Sunday 4 November 2012

Science rumblings

The conviction of six scientists and a government official in Italy for failing to warn the public about an impending earthquake has sent tremors down the scientific community in general. 

According to reports published in the international media, the scientists were given a six-year prison sentence for manslaughter for their negligence in keeping people informed about the risks of the earthquake which killed over 300 people in the Italian town of L’Aquila in 2009.

The conviction has, predictably, generated a huge controversy with a Guardian headline “From Galileo to the L'Aquila earthquake: Italian science on trial” comparing the recent trial of the six seismologists to the infamous trial of the legendary astronomer Galileo nearly 400 years ago.

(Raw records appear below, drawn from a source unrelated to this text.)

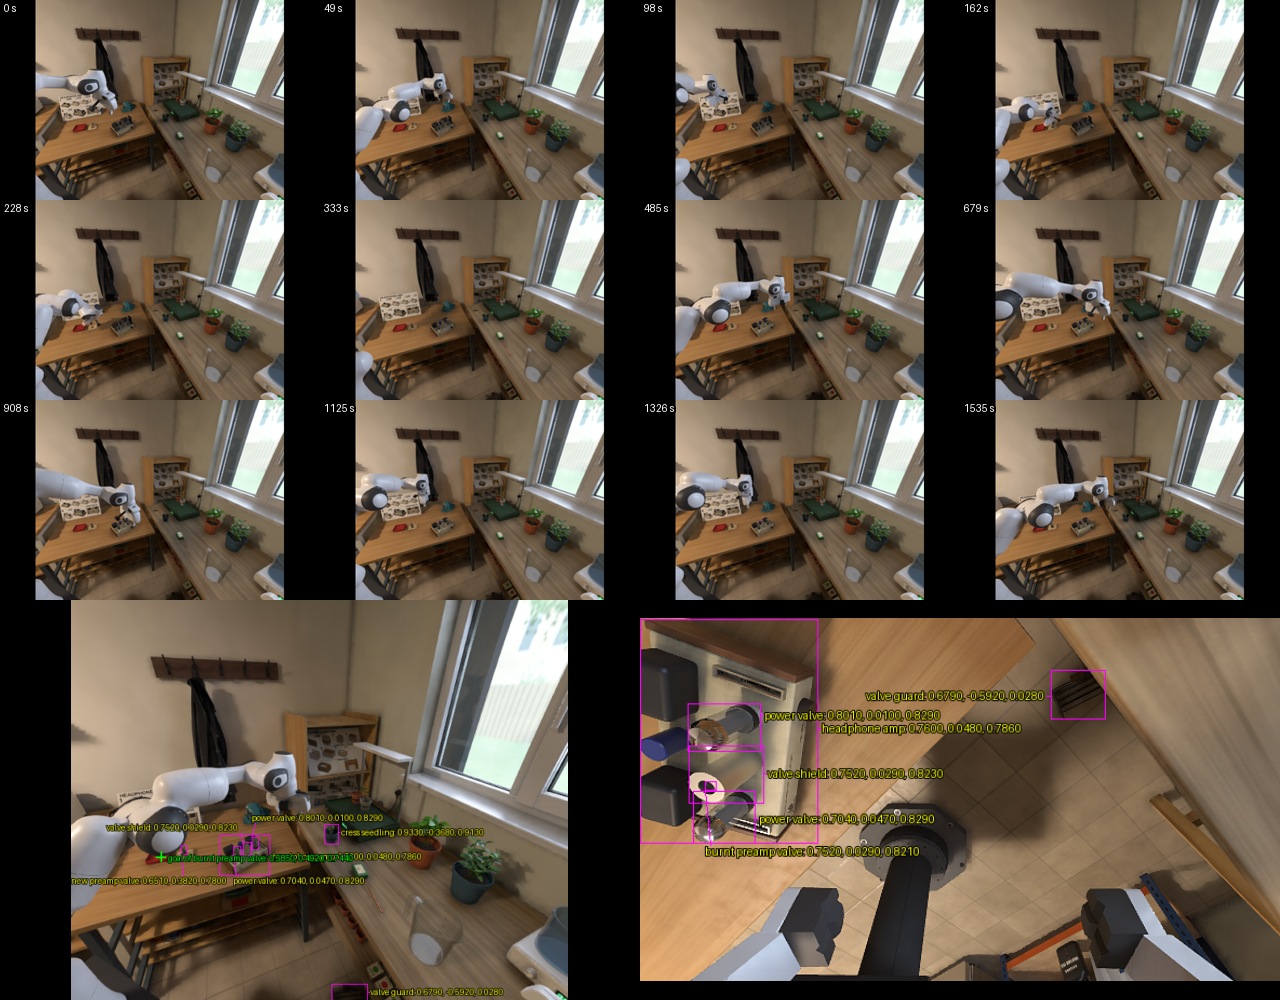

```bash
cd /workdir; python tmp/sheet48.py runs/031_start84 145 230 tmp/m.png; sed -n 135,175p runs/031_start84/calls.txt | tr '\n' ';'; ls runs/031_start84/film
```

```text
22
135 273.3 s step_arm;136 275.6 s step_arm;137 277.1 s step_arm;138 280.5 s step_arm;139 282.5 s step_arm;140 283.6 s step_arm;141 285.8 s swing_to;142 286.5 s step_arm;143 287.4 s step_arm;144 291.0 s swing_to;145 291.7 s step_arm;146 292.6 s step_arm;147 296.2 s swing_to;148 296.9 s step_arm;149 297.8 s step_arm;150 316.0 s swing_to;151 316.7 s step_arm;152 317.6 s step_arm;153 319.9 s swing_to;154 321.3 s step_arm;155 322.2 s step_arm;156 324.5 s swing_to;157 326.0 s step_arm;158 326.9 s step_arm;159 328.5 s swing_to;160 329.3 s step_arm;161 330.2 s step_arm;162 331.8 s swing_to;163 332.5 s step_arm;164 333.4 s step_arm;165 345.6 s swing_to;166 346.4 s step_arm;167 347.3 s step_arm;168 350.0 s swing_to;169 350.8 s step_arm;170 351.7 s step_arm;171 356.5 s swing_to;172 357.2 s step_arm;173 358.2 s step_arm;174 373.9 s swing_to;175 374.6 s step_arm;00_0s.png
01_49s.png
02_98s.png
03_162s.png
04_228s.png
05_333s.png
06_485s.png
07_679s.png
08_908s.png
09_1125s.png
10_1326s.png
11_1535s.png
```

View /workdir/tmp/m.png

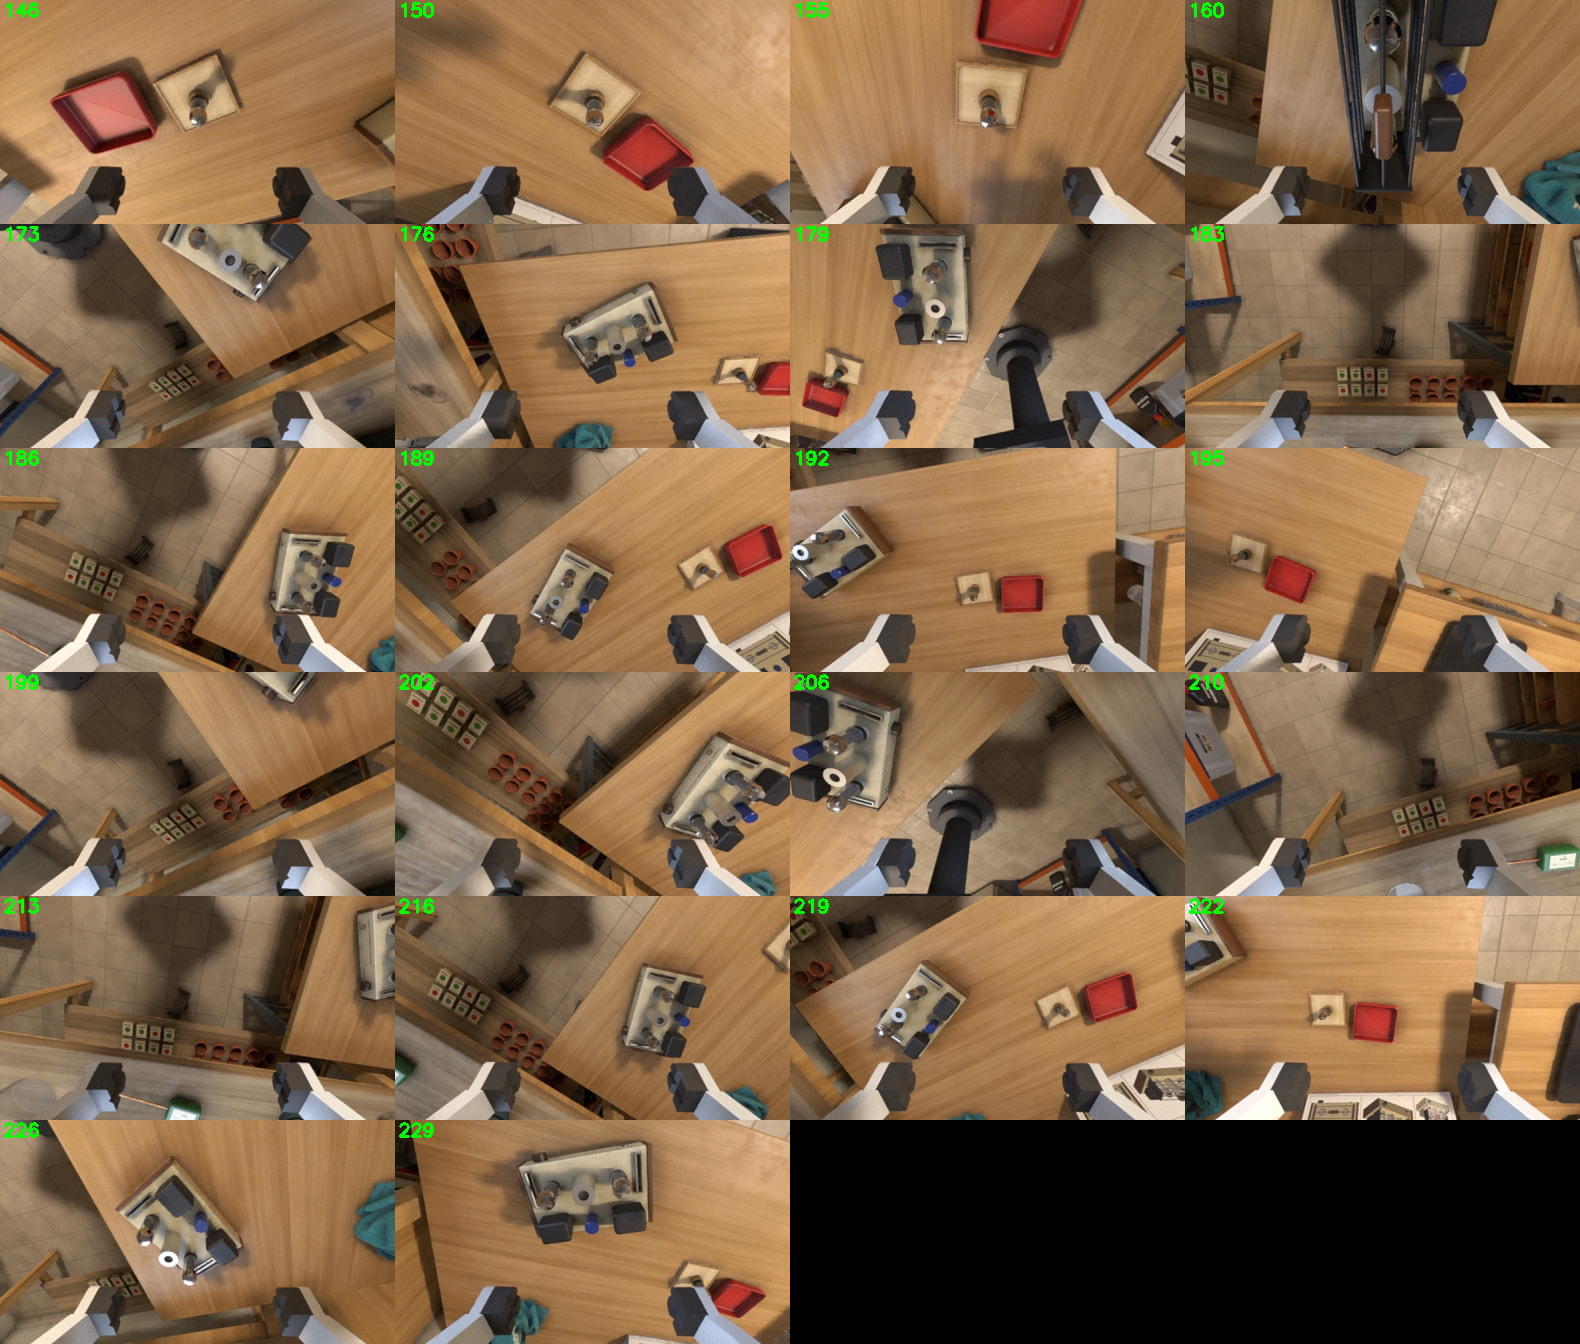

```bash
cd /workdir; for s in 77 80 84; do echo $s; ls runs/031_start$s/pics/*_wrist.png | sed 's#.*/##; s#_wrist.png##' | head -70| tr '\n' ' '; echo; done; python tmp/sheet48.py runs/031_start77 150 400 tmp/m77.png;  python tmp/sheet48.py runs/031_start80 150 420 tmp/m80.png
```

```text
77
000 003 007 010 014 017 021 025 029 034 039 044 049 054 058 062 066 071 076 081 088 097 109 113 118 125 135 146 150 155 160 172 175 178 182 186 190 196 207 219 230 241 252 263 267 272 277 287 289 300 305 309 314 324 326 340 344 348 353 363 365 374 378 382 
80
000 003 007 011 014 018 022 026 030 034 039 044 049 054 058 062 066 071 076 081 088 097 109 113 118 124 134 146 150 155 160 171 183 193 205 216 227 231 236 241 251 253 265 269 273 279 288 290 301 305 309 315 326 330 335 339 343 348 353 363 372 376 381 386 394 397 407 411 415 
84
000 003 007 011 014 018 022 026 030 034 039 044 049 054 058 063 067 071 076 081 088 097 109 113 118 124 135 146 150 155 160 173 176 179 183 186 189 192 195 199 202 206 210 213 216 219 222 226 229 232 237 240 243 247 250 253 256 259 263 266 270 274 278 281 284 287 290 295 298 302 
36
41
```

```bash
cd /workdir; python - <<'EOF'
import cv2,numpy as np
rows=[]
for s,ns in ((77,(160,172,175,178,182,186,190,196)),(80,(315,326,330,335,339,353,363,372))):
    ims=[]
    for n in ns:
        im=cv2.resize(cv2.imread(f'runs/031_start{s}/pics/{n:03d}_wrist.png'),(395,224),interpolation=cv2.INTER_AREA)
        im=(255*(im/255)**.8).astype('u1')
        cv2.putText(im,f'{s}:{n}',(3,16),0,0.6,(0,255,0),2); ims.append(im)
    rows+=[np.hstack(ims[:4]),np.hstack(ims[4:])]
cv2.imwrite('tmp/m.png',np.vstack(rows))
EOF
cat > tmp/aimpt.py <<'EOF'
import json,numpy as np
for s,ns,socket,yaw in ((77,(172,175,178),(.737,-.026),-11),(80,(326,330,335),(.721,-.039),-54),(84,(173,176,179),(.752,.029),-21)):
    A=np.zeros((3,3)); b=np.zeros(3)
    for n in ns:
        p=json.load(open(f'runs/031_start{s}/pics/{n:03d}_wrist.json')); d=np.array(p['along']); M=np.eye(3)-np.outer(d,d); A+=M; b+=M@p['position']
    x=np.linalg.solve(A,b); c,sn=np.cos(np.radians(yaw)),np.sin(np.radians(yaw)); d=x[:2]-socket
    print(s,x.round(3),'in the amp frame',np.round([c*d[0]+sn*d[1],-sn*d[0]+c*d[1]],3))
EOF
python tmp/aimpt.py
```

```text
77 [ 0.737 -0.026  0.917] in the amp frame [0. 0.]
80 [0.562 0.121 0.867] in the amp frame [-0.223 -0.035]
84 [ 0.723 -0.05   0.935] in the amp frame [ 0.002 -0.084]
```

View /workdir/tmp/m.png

For readers of the Public Understanding of Science, the key issue is that the trial of the seismologists is more about communicating science than about science per se. As the New Scientist reports: “The prosecution made it crystal clear all along that their case was about poor risk communication; it was built on an accusation of giving out "inexact, incomplete and contradictory information".

The issue of communication itself is rather murky. A more recent New Scientist article reports on the discovery of taped conversations at a risk assessment meeting in which a senior civil protection official “ordered one of the defendants to issue a reassuring statement.” This is another example of the power tussles among politicians, bureaucrats, and scientists given the diversity of their respective constituencies.

Predicting an earthquake is obviously not an exact science and many scientific bodies have rightly taken exception to the perception that the seismologists may have failed in their scientific endeavours. Two senior scientists in Italy, including the physicists in charge of the National Commission for the Prediction and Prevention of Major Risks, have also resigned in protest against the convictions. But as many commentators have pointed out, the convictions were not about the failure to predict the tremors but the failure in communicating the risks in a timely manner. So the challenge that the case throws up relates to the pitfalls of not communicating science appropriately.

Should scientists get media training to communicate their findings of public interest directly to the media? Are there ways in which science, policy, and media can work together to make sure scientific data and findings are understood clearly by people at large? One such initiative to give scientists training to be media savvy has recently taken off in New Zealand. Learning to communicate in an accessible and jargon-free language is of course important for scientists. But having institutional mechanisms to resist political bullying is perhaps even more important.